History lesson: Radicals eventually will need the norms and safeguards they’ve gleefully destroyed.

O ne of the ancient and modern critiques of democracy is that radicals destroy norms for short-term political gain, norms that they themselves often later seek as refuge.

Schadenfreude, irony, paradox, and karma are various descriptions of what happens to revolutionaries, and unfortunately the innocent, who suffer their collateral damage when radicals of any stripe use any means necessary to achieve supposedly exalted ends.

Three of the most moving — and terrifying — passages in Greek literature involve such ironic payback. In the third book of Thucydides’ history, the historian relates a murderous civil war (stasis) between oligarchs and democrats on the island of Corcyra (modern Corfu). He laments how morals and laws are destroyed in a cycle of madness, all to achieve short-term gain while depriving both parties of sanctuary when the tide one day turns against them.

When extremism becomes normal, there is no prior normal. In his fifth book, Thucydides describes the destruction of the small island city-state of Melos, in a riveting dialogue between the Athenian invaders and the Melian defenders. After concluding his account with the Athenians’ destruction of Melos, Thucydides immediately, in books six and seven, describes the Athenian catastrophe on Sicily, in which the invading and soon-to-be-trapped Athenians play a similar role to that of the doomed Melians, and the victorious Sicilians are no more magnanimous to the defeated than were the once-victorious Athenians.

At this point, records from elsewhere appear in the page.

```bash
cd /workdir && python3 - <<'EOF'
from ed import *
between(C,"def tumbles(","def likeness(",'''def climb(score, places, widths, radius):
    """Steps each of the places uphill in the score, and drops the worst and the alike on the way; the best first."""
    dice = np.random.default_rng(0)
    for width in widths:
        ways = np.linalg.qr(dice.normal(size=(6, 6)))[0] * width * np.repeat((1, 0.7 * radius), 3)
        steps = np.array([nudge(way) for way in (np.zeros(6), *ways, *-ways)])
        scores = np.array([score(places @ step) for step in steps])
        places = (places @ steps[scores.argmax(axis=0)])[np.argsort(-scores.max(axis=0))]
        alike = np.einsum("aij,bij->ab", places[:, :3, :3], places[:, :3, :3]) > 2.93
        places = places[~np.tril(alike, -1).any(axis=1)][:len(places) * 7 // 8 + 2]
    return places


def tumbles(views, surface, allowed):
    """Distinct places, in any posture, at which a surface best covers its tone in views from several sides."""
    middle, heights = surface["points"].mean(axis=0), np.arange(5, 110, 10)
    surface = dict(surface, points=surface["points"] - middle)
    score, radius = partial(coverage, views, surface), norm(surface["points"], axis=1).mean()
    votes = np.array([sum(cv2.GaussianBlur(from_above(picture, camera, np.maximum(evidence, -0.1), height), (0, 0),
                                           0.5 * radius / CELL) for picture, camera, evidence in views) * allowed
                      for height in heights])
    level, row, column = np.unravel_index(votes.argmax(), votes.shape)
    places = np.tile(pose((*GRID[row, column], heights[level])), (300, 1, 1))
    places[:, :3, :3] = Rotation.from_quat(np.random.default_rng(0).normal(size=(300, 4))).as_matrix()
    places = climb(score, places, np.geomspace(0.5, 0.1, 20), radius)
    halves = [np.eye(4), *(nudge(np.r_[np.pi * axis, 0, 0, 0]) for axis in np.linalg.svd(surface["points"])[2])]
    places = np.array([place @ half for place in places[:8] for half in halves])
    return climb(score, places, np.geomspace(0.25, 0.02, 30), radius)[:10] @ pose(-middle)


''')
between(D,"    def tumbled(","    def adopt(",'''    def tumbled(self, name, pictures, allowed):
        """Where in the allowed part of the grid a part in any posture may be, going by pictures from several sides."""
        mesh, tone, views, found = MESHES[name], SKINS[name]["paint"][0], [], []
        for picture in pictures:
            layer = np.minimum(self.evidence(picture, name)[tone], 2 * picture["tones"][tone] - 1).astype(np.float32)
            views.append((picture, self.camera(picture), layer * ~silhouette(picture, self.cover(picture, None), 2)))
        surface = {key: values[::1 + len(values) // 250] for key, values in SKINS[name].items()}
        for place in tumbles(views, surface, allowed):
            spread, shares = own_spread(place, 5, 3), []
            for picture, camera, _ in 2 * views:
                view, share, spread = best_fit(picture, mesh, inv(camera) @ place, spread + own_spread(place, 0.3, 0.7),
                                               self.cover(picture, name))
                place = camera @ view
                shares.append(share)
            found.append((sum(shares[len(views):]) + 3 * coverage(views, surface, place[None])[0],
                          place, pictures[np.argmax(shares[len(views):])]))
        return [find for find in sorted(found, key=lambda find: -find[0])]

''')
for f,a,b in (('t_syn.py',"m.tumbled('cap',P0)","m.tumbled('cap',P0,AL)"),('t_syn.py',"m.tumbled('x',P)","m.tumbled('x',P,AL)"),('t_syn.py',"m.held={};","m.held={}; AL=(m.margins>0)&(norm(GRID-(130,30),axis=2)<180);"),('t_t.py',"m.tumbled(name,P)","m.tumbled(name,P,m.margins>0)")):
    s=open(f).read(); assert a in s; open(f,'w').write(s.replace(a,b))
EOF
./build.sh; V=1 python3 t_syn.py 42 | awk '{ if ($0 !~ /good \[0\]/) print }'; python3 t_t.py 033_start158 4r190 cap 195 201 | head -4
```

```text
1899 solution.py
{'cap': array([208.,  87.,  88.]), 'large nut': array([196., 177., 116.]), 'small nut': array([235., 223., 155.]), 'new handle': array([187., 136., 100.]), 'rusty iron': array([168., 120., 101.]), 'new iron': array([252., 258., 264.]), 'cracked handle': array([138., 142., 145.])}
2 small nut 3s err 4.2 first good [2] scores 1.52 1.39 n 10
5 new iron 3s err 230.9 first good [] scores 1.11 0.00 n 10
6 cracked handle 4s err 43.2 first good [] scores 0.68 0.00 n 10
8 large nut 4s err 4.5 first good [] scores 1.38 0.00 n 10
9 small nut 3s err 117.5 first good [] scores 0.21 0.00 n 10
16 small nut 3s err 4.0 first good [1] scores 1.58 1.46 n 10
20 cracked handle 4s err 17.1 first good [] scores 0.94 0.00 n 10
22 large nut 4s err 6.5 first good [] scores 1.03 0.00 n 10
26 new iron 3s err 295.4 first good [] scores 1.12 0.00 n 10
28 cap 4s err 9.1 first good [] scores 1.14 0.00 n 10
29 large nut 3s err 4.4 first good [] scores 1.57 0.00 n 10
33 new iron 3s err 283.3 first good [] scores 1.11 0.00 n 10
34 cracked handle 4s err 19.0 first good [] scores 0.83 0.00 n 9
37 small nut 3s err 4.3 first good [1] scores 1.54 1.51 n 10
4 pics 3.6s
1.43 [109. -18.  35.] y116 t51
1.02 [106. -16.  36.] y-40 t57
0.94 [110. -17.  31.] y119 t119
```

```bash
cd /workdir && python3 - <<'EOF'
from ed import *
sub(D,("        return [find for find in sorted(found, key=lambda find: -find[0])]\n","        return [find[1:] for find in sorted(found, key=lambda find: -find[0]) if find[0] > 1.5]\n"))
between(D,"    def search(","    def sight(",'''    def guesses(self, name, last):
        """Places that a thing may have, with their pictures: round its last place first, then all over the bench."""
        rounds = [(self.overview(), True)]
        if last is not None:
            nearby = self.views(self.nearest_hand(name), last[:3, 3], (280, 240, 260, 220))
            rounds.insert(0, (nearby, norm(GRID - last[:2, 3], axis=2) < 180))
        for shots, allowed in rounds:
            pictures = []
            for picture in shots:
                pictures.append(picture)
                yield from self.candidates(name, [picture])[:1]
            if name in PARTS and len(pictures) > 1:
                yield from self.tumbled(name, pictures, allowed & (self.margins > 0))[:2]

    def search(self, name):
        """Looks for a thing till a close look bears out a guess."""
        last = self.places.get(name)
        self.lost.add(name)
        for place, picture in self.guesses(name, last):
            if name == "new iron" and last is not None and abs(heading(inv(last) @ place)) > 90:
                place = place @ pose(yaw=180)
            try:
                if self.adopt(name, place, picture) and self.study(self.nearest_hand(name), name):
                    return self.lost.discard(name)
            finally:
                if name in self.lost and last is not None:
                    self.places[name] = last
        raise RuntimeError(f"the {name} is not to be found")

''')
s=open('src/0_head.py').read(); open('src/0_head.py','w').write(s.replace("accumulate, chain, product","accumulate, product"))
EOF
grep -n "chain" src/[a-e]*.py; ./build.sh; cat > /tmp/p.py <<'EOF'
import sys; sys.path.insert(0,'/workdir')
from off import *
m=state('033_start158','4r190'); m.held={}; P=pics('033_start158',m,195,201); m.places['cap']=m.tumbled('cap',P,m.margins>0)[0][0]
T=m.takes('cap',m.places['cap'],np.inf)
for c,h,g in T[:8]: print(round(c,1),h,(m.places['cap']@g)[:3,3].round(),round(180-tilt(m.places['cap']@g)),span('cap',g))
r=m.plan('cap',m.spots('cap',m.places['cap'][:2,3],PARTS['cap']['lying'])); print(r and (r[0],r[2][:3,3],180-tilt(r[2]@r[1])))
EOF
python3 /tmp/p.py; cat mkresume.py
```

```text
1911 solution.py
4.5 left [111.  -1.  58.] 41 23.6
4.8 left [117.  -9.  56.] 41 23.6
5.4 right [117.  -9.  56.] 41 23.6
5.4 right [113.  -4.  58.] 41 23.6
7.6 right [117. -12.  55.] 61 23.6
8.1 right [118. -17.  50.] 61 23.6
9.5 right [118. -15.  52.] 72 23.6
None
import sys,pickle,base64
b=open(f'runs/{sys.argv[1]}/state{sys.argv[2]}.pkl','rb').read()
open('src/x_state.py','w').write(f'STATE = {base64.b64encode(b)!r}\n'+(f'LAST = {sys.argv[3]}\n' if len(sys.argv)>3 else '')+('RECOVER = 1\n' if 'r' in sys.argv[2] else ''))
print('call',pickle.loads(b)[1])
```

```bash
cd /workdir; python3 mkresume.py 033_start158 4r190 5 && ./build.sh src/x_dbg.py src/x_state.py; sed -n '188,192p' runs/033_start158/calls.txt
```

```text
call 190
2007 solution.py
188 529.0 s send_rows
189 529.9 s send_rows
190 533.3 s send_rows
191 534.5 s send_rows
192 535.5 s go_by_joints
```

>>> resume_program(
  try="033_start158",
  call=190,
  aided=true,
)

In the historian Xenophon’s second book, there is a frightening account of the destruction of the Athenian fleet at distant Aegospotami in Asia Minor. The final Athenian defeat of the Peloponnesian War robs the democracy of its last defense against an alliance of Spartans, Thebans, Persians, and Sicilians. As the terrible news arrives at the port of Piraeus, Athenians wail as they fear they are about to suffer the same atrocities at the hands of their victorious enemies that they so often inflicted on others.

Once the Jacobins took over the French Revolution and instituted the Reign of Terror, few of them seriously expected that they themselves would stand convicted in show-trial courts they had helped to establish; fewer imagined they would lose their heads on the same guillotine that they had so often used to execute others.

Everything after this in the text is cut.